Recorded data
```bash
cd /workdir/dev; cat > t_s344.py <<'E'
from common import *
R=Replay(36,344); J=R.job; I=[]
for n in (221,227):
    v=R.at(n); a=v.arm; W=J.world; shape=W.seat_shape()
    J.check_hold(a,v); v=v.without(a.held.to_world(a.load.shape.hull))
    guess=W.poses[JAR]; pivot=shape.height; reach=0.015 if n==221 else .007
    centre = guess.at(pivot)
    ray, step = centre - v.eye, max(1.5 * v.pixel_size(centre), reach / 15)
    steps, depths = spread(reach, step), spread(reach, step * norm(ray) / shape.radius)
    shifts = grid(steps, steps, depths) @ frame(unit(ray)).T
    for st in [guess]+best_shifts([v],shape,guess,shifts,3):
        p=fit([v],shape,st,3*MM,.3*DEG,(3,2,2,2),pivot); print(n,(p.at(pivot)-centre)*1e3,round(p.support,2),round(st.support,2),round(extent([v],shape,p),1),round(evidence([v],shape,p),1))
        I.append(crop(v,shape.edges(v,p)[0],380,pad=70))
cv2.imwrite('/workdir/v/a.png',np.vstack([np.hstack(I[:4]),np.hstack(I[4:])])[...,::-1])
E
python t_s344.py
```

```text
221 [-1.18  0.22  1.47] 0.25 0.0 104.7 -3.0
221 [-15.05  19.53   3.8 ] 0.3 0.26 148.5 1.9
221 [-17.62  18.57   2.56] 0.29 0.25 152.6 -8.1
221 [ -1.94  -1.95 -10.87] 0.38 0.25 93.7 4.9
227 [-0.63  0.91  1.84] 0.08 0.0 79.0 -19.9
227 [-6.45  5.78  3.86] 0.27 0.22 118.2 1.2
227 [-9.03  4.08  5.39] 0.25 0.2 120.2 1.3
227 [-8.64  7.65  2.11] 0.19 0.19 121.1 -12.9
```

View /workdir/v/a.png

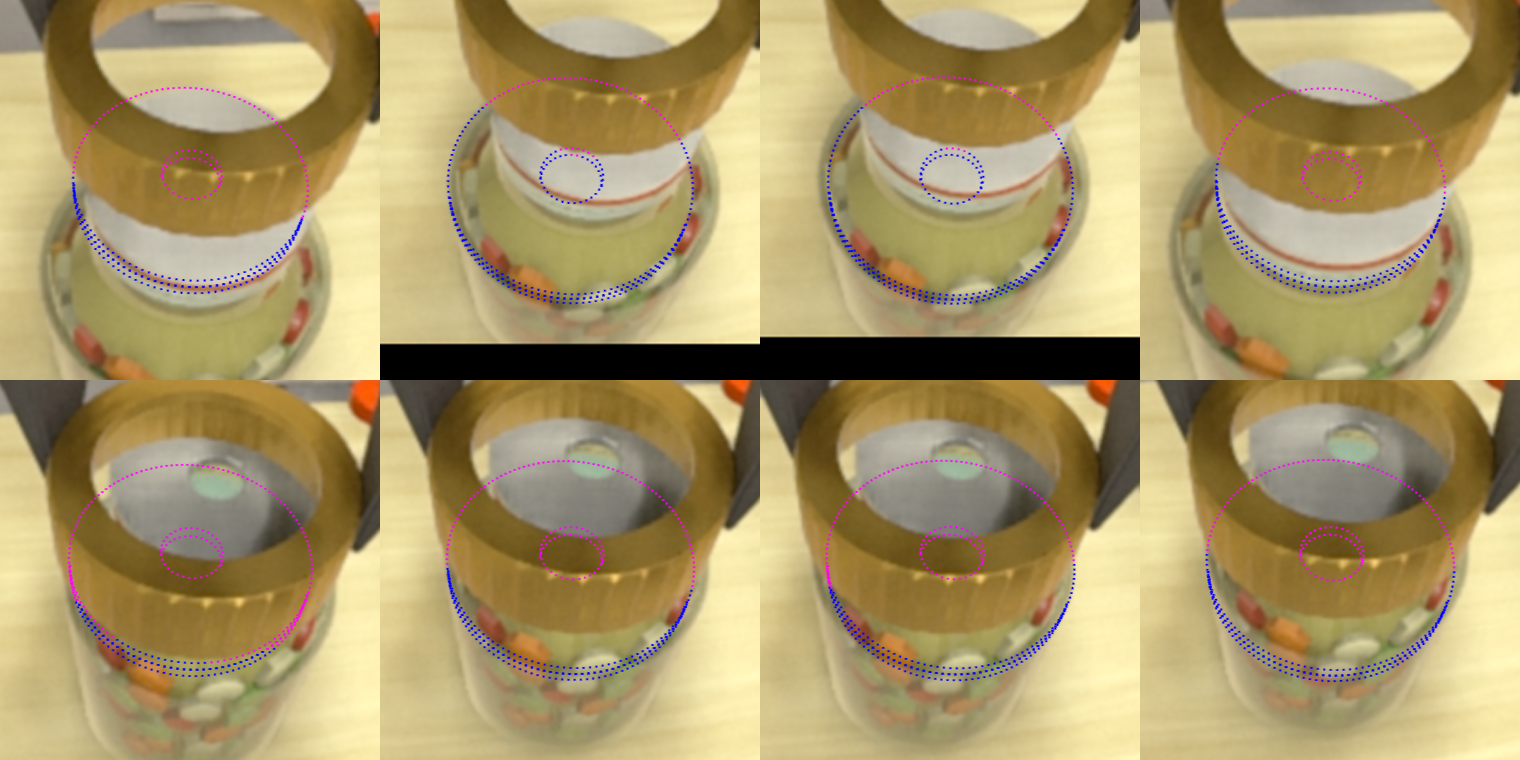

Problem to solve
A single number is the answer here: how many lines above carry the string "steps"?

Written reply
2